«Дай ру-ку мне кра-сот-ка мы в за-мак с табой пай-дьом». Он это пропел великолепно — и смешно, потому что показал голосом, какой должен быть дурак певец, чтобы так пропеть. Что они все, во всем мире, и кто замечательный, и кто совсем бездарный, — одинаковые: бритые, здоровые мужики — ну, как кагэбэшники или там лакеи на запятках карет. «Тоска-позор — вот жалкий жрэ-эбий… мой!» Жуть? А ты попробуй написать оперу прямо на стихи Пушкина «Евгений Онегин», попробуй! Он сказал, что сколько раз ни запевал Дон Жуана, — ужас. Пробовал по-итальянски, не понимая слов, — ужас.
То есть Рубинштейну ничего понимать и не следовало, его дело было соединить Лермонтова с Моцартом. И тогда оказывается, что «миг свиданья, час разлуки» и есть теория относительности.
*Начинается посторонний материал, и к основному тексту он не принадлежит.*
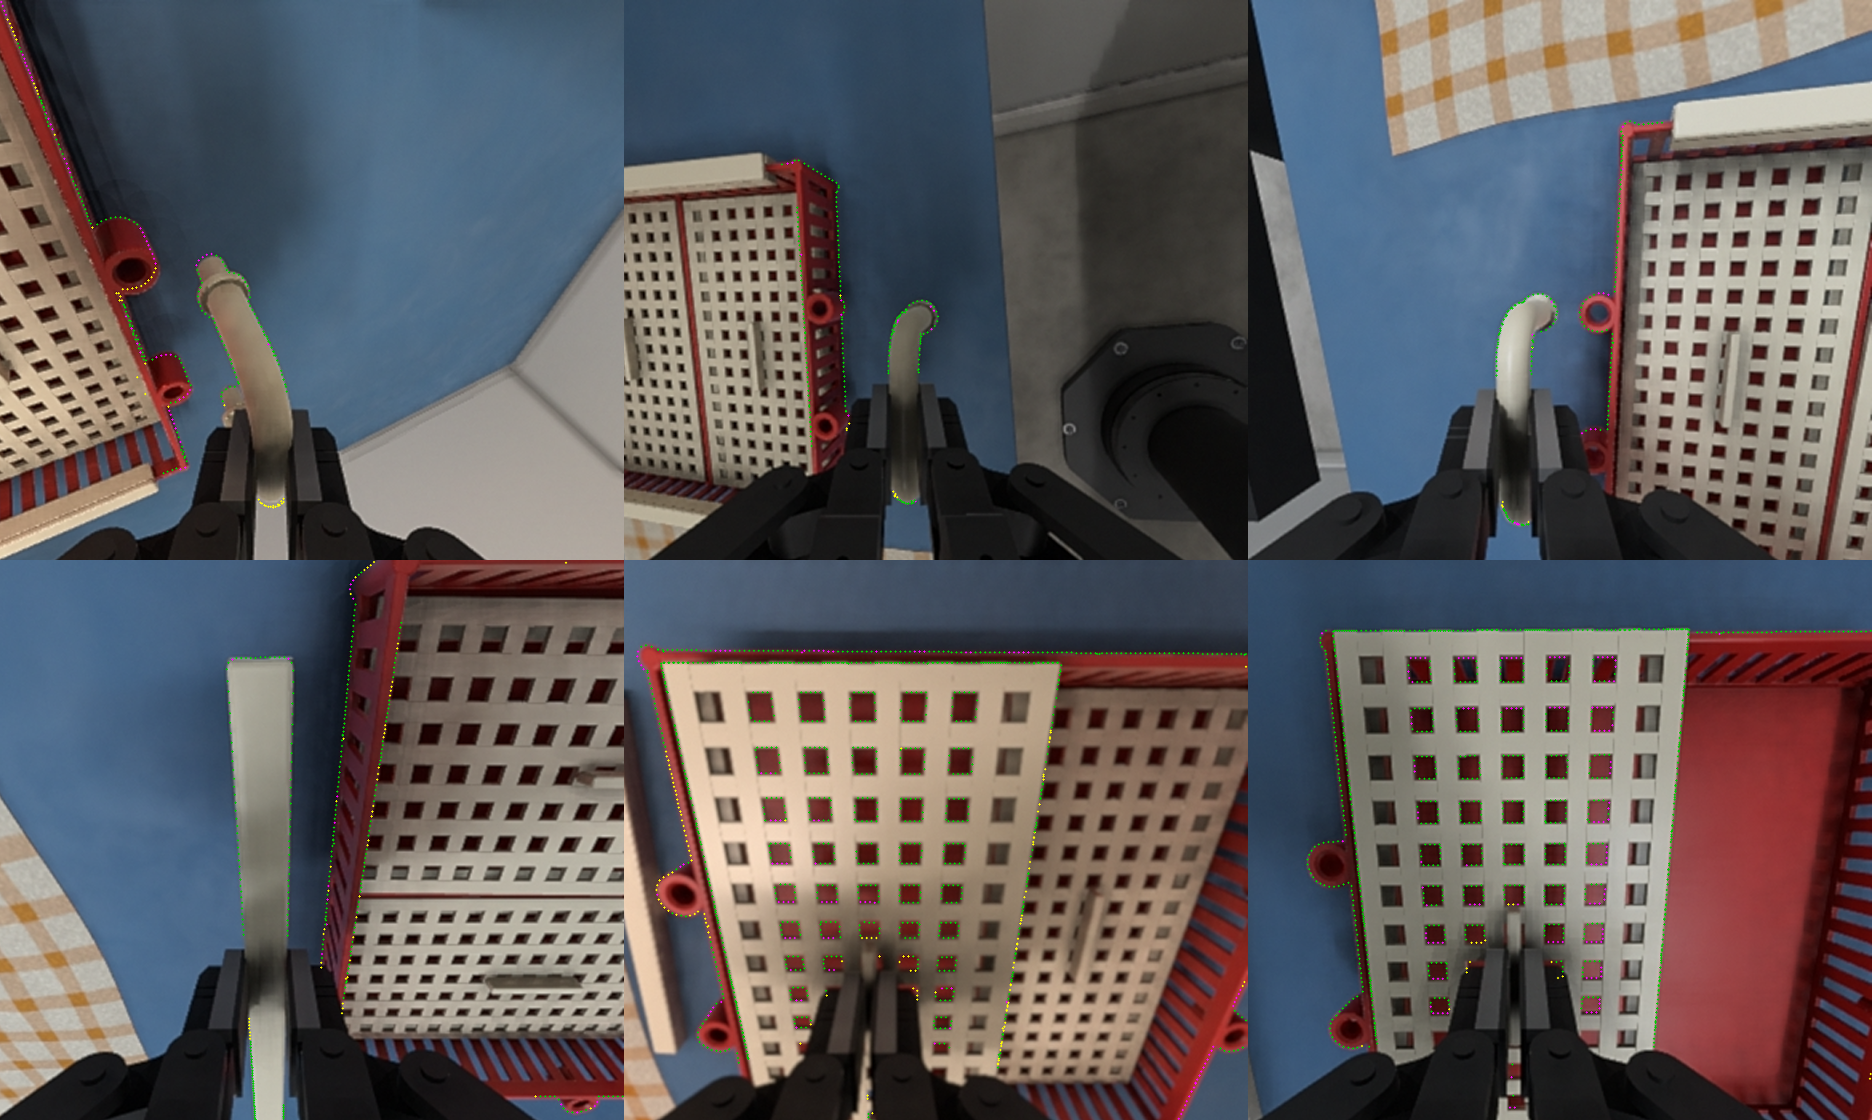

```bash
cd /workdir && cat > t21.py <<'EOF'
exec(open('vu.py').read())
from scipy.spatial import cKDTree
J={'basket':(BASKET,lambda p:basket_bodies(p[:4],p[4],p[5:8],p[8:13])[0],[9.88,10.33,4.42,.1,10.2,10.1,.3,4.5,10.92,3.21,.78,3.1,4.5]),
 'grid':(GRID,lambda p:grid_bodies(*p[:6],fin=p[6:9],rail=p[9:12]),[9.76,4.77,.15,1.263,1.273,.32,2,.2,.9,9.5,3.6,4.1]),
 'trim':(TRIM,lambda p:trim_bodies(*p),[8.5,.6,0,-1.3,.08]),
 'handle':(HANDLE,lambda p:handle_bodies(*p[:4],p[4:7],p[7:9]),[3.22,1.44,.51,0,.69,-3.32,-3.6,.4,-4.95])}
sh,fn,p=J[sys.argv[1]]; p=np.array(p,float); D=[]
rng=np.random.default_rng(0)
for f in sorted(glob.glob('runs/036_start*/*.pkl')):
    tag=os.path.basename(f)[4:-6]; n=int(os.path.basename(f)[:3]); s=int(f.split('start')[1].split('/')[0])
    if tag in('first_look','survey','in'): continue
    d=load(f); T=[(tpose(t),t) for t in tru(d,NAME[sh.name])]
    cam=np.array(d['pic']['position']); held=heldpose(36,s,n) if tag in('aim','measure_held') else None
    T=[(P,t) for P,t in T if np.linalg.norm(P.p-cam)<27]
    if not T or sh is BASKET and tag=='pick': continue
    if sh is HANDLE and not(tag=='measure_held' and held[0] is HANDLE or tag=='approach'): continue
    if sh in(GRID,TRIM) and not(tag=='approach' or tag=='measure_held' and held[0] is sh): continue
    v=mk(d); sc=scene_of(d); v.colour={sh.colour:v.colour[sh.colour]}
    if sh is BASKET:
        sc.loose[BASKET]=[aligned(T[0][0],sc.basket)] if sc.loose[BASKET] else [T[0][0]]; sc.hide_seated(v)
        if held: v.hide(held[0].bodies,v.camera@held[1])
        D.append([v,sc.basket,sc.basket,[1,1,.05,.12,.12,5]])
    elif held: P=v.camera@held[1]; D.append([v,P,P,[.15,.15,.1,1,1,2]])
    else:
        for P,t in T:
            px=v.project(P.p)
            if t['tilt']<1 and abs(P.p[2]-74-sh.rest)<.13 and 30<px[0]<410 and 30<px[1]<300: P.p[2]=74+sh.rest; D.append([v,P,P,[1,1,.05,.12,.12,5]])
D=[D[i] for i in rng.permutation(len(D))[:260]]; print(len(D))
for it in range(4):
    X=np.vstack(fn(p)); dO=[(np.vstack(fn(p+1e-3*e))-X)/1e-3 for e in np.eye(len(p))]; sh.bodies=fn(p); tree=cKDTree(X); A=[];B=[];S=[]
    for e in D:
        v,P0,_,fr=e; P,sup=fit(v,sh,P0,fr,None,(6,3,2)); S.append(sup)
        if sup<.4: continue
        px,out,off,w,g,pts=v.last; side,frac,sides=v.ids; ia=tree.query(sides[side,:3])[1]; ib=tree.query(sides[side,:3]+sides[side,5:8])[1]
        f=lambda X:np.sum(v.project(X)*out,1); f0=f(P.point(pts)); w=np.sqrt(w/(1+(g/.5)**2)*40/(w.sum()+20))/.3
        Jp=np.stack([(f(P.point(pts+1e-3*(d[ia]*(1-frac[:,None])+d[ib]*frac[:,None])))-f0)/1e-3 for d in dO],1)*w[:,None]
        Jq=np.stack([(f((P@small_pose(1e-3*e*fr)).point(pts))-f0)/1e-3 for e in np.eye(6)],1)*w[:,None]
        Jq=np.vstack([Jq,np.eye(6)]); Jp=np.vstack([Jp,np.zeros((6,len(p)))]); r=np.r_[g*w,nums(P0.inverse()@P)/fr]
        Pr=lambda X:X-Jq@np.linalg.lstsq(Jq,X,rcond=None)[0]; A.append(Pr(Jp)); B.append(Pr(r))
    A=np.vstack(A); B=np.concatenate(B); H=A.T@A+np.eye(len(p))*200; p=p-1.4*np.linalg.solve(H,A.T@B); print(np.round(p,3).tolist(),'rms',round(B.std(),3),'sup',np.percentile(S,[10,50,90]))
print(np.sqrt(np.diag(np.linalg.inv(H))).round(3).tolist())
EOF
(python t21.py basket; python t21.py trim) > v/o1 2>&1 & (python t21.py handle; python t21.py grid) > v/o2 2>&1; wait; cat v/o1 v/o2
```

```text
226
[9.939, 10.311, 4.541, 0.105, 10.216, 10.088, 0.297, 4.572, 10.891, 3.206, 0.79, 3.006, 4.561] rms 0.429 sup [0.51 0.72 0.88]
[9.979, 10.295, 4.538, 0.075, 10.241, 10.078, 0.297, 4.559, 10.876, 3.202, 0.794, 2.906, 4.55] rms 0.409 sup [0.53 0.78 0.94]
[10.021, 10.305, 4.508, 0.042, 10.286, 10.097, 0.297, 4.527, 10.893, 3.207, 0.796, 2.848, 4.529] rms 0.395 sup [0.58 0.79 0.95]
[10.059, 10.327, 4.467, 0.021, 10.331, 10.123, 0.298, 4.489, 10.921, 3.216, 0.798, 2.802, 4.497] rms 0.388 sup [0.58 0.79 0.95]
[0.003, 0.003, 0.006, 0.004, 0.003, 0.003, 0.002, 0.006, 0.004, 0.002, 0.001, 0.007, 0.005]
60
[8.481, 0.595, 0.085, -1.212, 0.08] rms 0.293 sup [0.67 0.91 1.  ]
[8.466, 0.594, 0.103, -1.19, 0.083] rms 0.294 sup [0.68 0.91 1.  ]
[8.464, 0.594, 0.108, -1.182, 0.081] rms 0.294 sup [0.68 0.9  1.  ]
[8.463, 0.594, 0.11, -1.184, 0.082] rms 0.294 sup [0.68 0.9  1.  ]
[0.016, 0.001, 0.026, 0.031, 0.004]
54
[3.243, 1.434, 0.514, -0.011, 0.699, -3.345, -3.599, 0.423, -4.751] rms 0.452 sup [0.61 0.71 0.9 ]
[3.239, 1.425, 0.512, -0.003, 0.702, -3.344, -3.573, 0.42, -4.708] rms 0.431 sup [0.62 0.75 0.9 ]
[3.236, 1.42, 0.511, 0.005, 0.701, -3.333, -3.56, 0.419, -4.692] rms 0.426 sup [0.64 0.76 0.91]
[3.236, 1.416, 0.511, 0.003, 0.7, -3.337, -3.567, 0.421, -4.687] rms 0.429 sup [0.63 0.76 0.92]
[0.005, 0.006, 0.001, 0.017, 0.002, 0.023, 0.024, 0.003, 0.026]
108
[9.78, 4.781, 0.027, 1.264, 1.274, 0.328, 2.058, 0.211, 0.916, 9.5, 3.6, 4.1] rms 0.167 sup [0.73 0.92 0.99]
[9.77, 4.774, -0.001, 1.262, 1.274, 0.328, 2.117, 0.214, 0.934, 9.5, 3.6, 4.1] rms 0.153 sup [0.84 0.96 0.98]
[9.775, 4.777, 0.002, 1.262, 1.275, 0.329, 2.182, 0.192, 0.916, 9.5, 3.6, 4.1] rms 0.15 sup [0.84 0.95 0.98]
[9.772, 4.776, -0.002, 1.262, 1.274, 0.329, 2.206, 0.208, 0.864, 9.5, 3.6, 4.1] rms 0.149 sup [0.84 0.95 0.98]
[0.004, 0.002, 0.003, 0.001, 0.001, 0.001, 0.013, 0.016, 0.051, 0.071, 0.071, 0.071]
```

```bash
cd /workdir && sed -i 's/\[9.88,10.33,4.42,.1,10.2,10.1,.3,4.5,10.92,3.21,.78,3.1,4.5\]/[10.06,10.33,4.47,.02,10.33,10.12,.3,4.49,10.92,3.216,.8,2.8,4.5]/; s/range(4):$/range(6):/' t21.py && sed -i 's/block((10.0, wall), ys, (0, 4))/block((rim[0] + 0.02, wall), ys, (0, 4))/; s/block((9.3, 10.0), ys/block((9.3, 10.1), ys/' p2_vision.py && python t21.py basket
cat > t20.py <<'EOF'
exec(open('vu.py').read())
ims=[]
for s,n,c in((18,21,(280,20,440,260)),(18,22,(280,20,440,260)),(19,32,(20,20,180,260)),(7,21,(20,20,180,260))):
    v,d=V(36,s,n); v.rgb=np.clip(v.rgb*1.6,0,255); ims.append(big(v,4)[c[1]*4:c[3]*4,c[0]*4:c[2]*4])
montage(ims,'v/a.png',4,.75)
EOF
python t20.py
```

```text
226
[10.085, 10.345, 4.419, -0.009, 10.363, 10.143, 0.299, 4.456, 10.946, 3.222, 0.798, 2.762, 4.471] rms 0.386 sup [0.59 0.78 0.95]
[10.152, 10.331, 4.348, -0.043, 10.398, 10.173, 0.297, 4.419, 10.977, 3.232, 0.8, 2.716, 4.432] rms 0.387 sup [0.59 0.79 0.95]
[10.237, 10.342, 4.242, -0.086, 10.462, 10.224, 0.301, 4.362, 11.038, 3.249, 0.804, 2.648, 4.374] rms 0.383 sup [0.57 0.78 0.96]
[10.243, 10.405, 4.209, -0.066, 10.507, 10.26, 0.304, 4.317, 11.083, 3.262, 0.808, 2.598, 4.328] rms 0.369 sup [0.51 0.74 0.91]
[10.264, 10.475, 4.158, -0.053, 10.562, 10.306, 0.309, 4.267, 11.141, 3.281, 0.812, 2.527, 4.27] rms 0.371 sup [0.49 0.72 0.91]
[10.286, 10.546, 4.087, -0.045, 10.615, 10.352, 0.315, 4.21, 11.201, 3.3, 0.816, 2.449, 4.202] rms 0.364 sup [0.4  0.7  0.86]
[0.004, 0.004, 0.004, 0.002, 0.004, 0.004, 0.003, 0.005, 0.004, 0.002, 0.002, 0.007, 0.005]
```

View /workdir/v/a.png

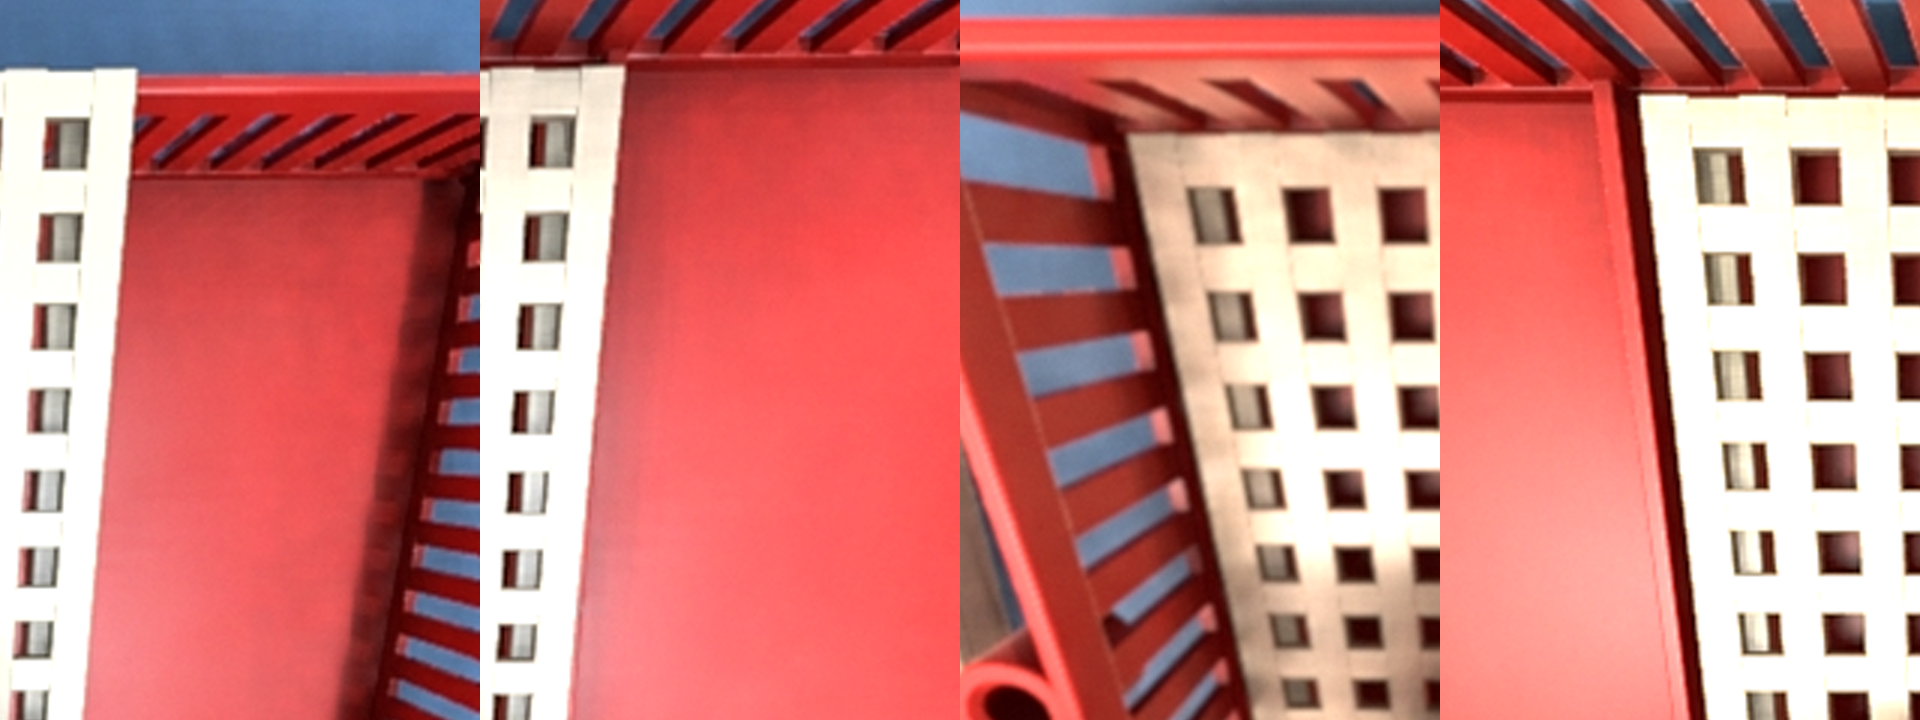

Затягивает прекрасным баритоном: «Им в грядущем нет желанья, им прошедшего не жаль». Такое бывает — но в редчайших, в считаных случаях. Как у Лвраама в состоянии «тардима», когда Бог заключил с ним завет. Это по-еврейски. По-английски это dream, а по-русски дремота. Вот как кошка — которой ничего не надо, сидит-мурлычет. Или как, прошу прощения за неприличное слово,
Весь этот кошмар неотвязный прошлого, войны, потопы, кровища просто не приходит на ум, будущее — не интересно вот ни на столько. Живут исключительно в настоящем, миг — живут, миг — живут. Только этот миг и живут, и потому что живут, потому и этот миг существует. А единый язык, про который знал великий Иллич-Свитич, царство ему небесное, ну прасемитский, довавилонский — это язык поэзии. Да, да, просто поэзии, любой. Ахматовой, Данте, Лермонтова, дю Белле. Почему Мандельштам и написал, оттолкнувшись от Эйнштейна с его светом с косыми подошвами и молью нулей: «И за Лермонтова Михаила я отдам тебе строгий отчет: так горбатого учит могила и воздушная яма влечет».
Но в Библии, конечно, это неизмеримо могущественнее то есть вообще неизмеримо. Потому что она тем для тебя могущественнее, чем ты с ней дольше. Как греческий мальчик, который выбирал ягненка в стаде и взваливал себе на плечи. И пока превращался в юношу, тот превращался в барана. И чем крепче делались мышцы, тем крепче мозг — на уровне центров инстинктивно-интуитивных, я имею в виду. Ну, в этих самых центрах телесности. Он не штангу, не железа груду тупую носит, а живую плоть. Переваливающуюся, дергающуюся, блеющую. И становится сильнее — и становится умнее. А если так с бараном, то ты понимаешь, насколько неизмеримо мощнее с Библией, — понимаешь?!
Вот что я хочу говорить, что вспоминать, про что думать, а не про Б.Б. ползучего, если уж вы хотите всю правду обо мне знать. Я стою на контроле в метро, вереница людей проталкивается мимо меня, каждый сует мне под нос бумажку, почему он имеет право так проходить. Я не только в бумажку ни разу не посмотрел, я в лицо редко когда заглядываю. Я смотрю на кишение. Лица взволнованные, рты оскаленные, а кишение мирное, перистальтика медленная-медленная. Я смотрю на шапки: один, войдя, снял, другой, наоборот, надел, за ним тоже напялил, опять нахлобучил, следующий сдернул, сдернул, стащил с черепа — и под мышку, снял, надел. Эпилепсия шапок, эпидемия шап-комаханья, шапкопорханья. Или шарфы. Размотал, замотал, затянул, как удавку, разодрал, будто душит. Потому что предыдущий что-то сделал. А выбор-то невелик: он так, и я так; он так, а я наоборот. Каждый хочет быть как другой или не как другой, а это одно и то же. Потому что главное — никто не хочет быть собой, не знает как, не хочет знать. Не хочет знать, кто он, именно он. Это в толпе, в человечестве. А дома — как часть человечества — с той же силой, с какой не хочет этого знать, он хочет быть как вон тот — чемпион мира, звезда экрана, нобелевский лауреат. Чем не Б. Б. — с той разницей, что бедняга Б.Б. и хотел бы быть собой, да не мог.